Lecturer: Brad Cenko
Jupyter Notebook Author: Brad Cenko, Dipankar Bhattacharya & Cameron Hummels
This is a Jupyter notebook lesson taken from the GROWTH Summer School 2019. For other lessons and their accompanying lectures, please see: http://growth.caltech.edu/growth-school-2019.html
Learn how to analyze x-ray data
See GROWTH school webpage for detailed instructions on how to install these modules and packages. Nominally, you should be able to install the python modules with pip install <module>
. The external astromatic packages are easiest installed using package managers (e.g., rpm
, apt-get
).
None.
from astropy.io import fits
import numpy as np
import matplotlib.pyplot as plt
import math
import scipy as sc
import os
Data from X-ray instruments are typically stored as event files - binary FITS tables with a list of photons detected (including time, location on the detector, and photon energy).

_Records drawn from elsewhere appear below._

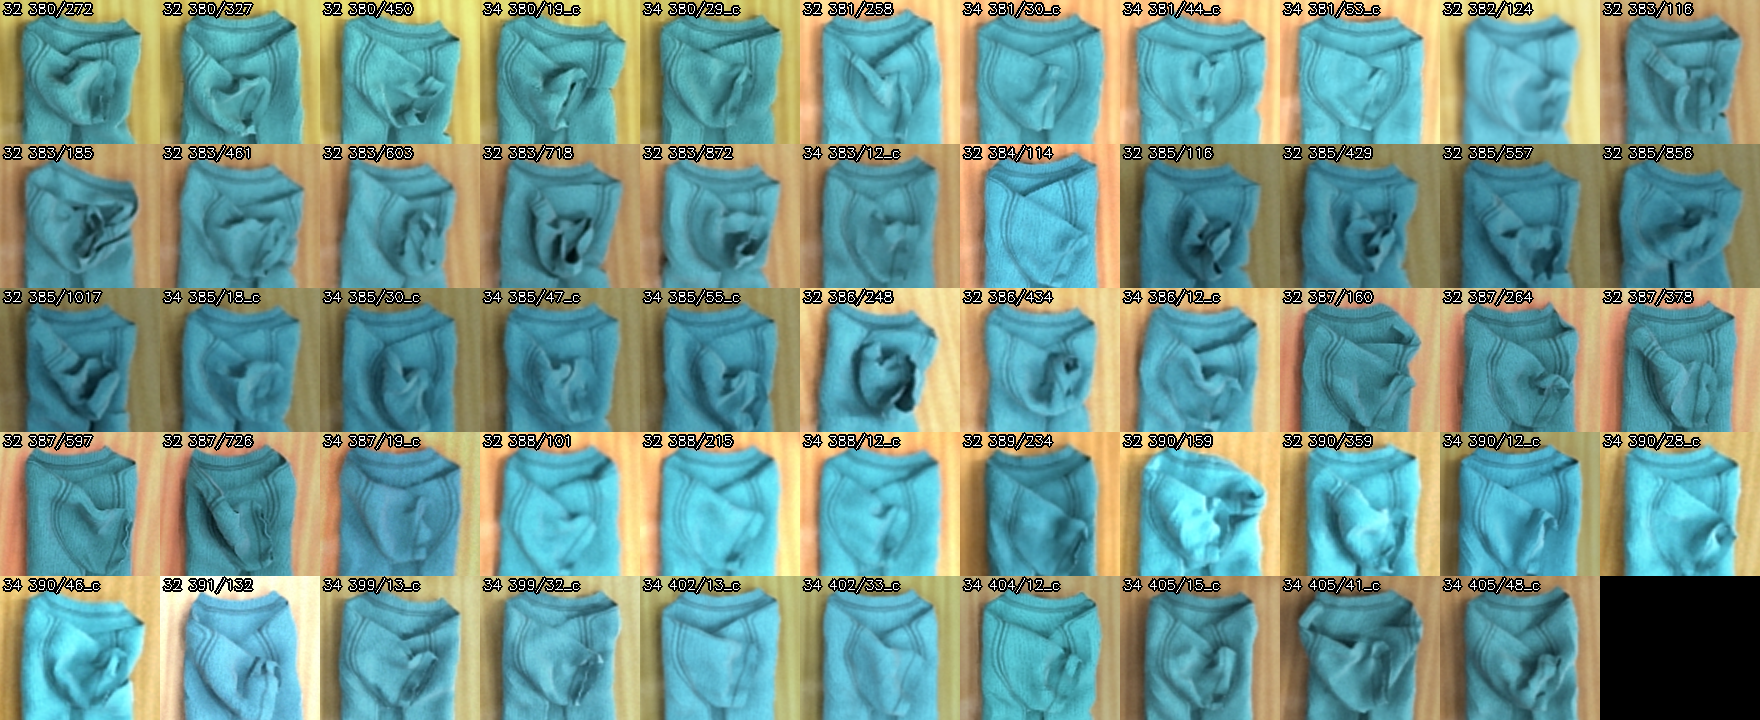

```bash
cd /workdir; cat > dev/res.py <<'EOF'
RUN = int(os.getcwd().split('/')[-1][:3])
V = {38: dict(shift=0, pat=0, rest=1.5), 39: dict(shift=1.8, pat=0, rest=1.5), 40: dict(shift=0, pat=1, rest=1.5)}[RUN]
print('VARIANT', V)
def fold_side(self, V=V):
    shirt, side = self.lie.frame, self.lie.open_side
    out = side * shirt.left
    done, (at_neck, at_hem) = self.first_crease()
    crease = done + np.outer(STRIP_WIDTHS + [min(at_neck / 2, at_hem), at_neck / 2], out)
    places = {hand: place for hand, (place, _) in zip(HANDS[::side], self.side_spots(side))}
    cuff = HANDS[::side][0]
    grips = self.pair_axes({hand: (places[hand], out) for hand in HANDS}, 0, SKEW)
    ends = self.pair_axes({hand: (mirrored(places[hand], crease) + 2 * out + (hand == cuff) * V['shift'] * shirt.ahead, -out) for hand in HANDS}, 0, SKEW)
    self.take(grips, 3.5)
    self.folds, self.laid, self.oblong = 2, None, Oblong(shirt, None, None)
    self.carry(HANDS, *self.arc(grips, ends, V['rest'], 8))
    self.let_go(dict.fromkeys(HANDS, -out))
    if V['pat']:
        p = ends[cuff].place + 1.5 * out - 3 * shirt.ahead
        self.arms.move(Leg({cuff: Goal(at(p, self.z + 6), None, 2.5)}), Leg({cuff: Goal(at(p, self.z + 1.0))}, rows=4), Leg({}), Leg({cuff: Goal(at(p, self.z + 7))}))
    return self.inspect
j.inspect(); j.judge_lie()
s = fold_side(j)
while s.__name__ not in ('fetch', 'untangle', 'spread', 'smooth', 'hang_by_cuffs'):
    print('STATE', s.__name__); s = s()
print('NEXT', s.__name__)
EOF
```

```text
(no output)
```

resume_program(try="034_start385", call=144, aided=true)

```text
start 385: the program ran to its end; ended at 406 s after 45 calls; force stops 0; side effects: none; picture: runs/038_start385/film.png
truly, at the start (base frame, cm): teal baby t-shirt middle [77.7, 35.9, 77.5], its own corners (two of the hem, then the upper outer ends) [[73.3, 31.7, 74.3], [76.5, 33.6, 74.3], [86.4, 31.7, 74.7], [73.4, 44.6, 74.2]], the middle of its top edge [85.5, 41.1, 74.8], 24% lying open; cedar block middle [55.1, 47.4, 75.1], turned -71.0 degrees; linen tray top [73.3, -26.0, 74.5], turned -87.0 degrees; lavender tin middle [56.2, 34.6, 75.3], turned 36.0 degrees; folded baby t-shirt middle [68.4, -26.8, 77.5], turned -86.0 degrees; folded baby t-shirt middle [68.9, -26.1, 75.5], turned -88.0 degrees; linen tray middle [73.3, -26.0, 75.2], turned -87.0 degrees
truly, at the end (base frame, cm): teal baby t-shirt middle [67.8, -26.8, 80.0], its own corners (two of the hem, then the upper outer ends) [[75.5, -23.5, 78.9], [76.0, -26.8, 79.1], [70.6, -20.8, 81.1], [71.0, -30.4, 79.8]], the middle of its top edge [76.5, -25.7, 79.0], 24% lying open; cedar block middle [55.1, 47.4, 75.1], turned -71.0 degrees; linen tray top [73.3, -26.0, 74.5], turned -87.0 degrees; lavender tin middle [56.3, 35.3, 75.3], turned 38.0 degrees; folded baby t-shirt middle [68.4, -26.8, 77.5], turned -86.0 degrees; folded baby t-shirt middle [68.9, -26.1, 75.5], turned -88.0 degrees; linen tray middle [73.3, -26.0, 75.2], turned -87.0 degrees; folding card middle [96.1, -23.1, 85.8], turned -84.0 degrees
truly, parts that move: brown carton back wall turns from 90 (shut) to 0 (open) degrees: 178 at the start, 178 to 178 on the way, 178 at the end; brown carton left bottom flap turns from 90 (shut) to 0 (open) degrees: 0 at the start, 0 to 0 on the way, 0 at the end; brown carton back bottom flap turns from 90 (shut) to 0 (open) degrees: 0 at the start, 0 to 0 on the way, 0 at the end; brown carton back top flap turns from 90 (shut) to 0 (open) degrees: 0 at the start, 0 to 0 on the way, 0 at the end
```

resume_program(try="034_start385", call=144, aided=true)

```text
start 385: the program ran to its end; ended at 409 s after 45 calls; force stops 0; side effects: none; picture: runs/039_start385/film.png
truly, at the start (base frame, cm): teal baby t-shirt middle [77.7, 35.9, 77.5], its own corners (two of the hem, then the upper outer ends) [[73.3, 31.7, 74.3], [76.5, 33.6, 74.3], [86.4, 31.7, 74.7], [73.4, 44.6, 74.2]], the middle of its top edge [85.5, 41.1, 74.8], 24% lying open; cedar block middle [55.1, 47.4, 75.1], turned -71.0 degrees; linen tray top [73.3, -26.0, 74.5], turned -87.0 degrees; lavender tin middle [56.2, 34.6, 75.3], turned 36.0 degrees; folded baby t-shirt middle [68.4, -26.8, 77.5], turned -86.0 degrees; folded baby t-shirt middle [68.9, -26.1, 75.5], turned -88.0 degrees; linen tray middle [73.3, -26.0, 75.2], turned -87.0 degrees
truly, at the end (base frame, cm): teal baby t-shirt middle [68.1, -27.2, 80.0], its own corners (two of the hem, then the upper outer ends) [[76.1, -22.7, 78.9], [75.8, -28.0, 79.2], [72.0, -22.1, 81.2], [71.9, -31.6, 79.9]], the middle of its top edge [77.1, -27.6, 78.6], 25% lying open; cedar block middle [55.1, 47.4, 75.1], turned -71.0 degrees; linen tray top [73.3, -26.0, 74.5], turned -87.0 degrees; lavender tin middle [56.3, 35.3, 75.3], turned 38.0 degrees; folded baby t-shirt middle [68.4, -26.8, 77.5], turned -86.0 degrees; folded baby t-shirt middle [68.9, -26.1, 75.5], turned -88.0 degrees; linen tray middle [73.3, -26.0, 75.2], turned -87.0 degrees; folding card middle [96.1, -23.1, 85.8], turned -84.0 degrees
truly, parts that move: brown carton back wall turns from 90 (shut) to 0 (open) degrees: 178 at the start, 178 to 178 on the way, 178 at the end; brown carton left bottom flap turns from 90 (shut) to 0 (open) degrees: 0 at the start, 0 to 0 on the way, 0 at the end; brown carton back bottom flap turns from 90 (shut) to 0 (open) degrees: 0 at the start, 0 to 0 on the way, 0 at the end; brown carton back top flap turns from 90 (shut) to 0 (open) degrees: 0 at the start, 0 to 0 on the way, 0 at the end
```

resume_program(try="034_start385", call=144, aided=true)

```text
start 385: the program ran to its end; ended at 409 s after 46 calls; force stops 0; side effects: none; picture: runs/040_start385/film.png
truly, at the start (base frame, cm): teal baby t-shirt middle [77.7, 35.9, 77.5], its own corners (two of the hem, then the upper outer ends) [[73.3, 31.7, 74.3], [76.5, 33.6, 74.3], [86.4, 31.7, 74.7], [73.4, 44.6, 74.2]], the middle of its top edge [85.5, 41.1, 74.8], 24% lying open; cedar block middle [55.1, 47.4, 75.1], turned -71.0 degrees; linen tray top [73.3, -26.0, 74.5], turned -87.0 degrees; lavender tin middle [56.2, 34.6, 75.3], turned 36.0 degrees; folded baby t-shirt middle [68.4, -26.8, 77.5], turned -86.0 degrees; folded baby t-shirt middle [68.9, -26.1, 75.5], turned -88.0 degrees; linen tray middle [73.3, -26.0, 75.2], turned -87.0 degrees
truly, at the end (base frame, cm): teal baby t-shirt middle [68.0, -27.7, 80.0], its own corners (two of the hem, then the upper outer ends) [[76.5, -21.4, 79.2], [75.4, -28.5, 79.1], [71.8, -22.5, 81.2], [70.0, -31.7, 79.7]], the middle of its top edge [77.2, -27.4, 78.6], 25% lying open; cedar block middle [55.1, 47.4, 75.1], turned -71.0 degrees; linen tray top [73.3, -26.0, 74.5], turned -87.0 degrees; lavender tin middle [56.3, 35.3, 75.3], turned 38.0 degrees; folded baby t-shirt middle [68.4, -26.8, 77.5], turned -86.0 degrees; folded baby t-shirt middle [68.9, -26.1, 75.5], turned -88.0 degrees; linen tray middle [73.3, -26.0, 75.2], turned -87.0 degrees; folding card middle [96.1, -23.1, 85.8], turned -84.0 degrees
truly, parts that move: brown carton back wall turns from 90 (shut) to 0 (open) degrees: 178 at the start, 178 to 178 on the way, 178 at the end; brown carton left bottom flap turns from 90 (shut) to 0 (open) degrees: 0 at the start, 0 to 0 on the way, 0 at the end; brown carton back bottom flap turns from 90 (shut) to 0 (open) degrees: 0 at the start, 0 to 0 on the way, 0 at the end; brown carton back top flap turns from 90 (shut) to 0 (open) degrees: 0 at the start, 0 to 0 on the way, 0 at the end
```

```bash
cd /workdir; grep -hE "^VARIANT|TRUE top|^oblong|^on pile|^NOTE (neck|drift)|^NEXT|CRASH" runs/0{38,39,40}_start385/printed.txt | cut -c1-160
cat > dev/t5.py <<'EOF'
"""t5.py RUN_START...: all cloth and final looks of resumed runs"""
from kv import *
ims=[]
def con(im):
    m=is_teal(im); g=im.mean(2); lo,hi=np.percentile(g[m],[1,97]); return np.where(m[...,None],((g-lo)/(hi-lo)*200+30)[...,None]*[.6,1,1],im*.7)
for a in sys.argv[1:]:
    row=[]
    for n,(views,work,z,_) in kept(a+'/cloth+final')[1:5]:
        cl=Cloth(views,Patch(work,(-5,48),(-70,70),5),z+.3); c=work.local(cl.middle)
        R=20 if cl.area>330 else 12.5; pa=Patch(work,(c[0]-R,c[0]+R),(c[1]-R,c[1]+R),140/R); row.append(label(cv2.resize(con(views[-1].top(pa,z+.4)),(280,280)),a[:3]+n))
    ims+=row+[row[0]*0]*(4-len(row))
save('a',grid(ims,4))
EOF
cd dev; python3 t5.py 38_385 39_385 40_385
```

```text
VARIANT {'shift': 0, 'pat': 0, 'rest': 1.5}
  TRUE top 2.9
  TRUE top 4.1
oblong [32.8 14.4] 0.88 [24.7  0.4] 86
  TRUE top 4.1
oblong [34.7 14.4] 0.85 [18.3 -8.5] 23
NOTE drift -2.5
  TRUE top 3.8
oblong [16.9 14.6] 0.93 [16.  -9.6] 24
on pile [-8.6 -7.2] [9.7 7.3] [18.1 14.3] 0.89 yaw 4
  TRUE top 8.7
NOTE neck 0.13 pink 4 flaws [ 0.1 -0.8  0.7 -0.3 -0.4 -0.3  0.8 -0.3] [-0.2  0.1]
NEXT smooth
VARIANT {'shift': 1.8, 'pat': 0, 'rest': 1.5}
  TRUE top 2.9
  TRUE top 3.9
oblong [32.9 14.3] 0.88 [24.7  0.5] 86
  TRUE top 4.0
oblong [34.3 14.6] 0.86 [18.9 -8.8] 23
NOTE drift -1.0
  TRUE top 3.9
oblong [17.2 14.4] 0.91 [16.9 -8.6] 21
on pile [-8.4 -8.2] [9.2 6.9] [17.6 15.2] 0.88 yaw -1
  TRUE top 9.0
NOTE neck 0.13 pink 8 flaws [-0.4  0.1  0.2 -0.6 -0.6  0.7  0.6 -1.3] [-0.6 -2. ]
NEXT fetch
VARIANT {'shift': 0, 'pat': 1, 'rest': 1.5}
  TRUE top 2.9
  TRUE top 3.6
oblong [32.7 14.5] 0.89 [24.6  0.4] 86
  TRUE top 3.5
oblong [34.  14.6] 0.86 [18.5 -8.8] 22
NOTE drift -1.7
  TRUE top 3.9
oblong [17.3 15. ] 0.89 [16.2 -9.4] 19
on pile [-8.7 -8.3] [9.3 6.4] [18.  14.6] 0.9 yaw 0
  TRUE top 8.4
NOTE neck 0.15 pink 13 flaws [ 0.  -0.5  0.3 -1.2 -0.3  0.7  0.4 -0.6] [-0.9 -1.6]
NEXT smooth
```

Here we will start off by reading in one of these event files (in this case referred to as a "Level 2" event file because some cleaning has been done to filter for astrophysical photons) from the Cadmium Zinc Telluride Imager (CZTI) on the AstroSat satellite.
filename = os.path.join('data', 'AS1A02_005T01_9000000948_06884cztM0_level2_common_clean.evt')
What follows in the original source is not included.